Context:
India faces significant challenges in ensuring the development, affordability, and accessibility of orphan drugs, especially compared to other countries like the United States and the European Union.
Relevance:
GS II: Health
Dimensions of the Article:
- Orphan Drugs
- Classification of Orphan Drugs
- India’s NPRD Classification for Rare Diseases
- Criteria for Orphan Drug Designation
- Incentives for Development
Orphan Drugs
- Orphan drugs are pharmaceutical agents developed specifically to treat rare (orphan) diseases.
- These diseases, though affecting only a small portion of the population, often lead to life-threatening or chronically debilitating conditions.
- Definitions of orphan drugs vary depending on the regulatory framework. In the U.S., a disease is considered rare if it affects fewer than 2,00,000 people, while in the European Union, a disease must affect fewer than 1 in 10,000 people to be considered rare.
- Although there is no formal prevalence-based definition in India, the NPRD of 2021 outlines a framework for diagnosing and treating rare diseases, with a low prevalence threshold expected.
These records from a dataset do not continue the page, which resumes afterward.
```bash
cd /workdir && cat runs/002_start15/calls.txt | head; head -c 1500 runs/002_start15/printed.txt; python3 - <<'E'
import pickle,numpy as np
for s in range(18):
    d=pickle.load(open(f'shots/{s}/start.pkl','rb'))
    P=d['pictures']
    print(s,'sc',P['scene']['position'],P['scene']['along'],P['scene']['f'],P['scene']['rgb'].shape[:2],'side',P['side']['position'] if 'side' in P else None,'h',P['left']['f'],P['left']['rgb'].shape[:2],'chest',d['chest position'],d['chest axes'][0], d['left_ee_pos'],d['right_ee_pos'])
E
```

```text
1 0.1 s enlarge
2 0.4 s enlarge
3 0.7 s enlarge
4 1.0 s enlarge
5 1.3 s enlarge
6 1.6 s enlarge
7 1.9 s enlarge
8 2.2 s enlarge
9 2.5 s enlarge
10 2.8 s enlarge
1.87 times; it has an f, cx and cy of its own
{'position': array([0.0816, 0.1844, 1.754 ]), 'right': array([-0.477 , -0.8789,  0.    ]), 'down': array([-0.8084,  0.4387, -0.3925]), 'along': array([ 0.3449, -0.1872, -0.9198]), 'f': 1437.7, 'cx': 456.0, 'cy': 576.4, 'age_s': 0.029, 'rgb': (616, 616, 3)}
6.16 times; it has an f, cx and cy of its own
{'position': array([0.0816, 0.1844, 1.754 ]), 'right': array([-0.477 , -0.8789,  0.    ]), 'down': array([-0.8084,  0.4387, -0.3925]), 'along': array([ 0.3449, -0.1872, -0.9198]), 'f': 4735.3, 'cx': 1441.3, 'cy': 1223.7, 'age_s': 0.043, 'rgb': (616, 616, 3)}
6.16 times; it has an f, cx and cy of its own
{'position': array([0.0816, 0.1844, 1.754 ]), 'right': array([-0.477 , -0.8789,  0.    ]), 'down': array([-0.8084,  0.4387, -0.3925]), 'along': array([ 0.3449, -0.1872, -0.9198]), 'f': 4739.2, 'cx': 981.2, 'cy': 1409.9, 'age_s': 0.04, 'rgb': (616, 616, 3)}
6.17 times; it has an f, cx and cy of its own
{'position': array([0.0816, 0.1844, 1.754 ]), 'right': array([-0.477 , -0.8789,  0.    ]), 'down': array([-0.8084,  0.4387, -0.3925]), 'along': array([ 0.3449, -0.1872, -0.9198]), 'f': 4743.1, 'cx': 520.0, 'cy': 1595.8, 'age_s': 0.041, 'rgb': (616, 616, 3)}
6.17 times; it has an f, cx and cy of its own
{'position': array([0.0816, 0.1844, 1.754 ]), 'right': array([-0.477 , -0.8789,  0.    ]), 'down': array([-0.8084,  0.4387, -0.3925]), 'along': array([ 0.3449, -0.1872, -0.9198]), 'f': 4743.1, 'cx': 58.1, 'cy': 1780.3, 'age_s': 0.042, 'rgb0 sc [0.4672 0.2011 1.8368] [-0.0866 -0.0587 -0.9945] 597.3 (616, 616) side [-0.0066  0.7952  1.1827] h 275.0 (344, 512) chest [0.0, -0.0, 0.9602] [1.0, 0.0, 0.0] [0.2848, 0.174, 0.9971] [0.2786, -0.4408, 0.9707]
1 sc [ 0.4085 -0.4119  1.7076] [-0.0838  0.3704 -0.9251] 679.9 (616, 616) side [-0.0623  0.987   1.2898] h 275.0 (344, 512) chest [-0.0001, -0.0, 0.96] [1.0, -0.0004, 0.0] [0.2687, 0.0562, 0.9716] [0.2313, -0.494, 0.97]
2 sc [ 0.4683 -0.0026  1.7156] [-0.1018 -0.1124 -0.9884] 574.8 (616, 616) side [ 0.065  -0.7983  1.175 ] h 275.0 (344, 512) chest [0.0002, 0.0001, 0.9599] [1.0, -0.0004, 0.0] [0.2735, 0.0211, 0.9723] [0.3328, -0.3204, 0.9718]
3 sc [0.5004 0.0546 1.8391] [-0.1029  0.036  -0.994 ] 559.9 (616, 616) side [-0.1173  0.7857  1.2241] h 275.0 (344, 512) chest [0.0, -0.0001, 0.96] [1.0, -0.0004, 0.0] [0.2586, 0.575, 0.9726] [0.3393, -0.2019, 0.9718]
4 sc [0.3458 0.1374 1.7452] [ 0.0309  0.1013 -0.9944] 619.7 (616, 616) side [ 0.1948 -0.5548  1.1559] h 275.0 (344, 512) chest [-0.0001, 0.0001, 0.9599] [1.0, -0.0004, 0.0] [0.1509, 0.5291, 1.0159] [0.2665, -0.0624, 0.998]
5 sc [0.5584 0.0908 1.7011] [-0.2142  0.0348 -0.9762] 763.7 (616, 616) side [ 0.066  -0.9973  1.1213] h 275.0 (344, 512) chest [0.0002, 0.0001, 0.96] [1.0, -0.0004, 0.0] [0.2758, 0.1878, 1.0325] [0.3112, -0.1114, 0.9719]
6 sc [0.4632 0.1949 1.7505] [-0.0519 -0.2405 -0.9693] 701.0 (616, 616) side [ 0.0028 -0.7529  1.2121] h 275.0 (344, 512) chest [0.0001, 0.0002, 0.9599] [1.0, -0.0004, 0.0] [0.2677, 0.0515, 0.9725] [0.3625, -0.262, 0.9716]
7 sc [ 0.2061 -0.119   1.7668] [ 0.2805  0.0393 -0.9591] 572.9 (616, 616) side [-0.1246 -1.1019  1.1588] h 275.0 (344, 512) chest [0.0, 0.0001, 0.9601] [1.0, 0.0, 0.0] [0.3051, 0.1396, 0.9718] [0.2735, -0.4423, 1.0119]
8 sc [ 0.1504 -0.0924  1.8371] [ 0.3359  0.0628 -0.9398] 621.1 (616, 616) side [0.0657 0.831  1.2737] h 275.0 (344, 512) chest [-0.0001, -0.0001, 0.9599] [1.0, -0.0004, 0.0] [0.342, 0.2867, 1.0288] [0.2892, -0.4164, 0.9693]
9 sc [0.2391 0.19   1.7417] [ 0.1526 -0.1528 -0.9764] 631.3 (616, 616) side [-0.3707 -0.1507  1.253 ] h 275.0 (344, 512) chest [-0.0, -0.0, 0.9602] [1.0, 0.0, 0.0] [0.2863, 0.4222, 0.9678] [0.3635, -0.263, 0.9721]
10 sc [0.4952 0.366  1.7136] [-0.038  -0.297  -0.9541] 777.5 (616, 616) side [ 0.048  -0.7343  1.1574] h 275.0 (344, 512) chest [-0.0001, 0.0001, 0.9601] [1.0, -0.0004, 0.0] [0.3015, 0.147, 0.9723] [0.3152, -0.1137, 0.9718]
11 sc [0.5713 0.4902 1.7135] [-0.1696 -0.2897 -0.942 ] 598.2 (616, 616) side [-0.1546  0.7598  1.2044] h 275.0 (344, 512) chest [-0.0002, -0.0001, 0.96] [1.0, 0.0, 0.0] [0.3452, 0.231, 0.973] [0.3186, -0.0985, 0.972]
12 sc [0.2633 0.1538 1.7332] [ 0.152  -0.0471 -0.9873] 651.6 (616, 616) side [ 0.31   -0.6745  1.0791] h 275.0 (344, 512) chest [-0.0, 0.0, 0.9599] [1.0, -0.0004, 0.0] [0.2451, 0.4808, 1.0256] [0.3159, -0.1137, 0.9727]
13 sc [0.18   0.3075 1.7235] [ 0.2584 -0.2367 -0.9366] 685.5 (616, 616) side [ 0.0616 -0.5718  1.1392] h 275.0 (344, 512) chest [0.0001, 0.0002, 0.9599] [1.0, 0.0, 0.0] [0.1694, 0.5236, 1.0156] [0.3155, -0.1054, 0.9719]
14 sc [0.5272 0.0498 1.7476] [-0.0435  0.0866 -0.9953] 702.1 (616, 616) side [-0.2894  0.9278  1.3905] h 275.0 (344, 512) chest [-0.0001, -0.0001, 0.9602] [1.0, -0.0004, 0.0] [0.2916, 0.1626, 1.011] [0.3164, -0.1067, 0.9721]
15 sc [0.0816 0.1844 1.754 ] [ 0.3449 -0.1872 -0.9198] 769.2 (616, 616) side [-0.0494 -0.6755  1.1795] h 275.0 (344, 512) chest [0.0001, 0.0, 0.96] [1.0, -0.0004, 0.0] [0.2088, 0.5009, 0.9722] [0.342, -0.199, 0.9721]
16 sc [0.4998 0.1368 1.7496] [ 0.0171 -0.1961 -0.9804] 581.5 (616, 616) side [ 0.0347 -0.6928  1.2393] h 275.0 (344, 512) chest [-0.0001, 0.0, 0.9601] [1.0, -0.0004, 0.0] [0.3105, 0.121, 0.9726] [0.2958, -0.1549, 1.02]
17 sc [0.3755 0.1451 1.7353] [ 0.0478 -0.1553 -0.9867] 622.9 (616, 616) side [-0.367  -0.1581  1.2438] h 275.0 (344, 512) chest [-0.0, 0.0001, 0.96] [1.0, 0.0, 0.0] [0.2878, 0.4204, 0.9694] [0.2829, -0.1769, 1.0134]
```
- The lack of a clear definition complicates the identification of orphan drugs and the addressing of needs of patients affected by these conditions.
Classification of Orphan Drugs
Orphan drugs are categorized based on the diseases they target, their stage in the drug development process, and their regulatory status. This classification is crucial for understanding the availability and potential efficacy of treatments for rare diseases.
Disease Categories
- Genetic Disorders: These include conditions such as cystic fibrosis and Duchenne muscular dystrophy, which are inherited and typically require ongoing treatment throughout an individual’s life.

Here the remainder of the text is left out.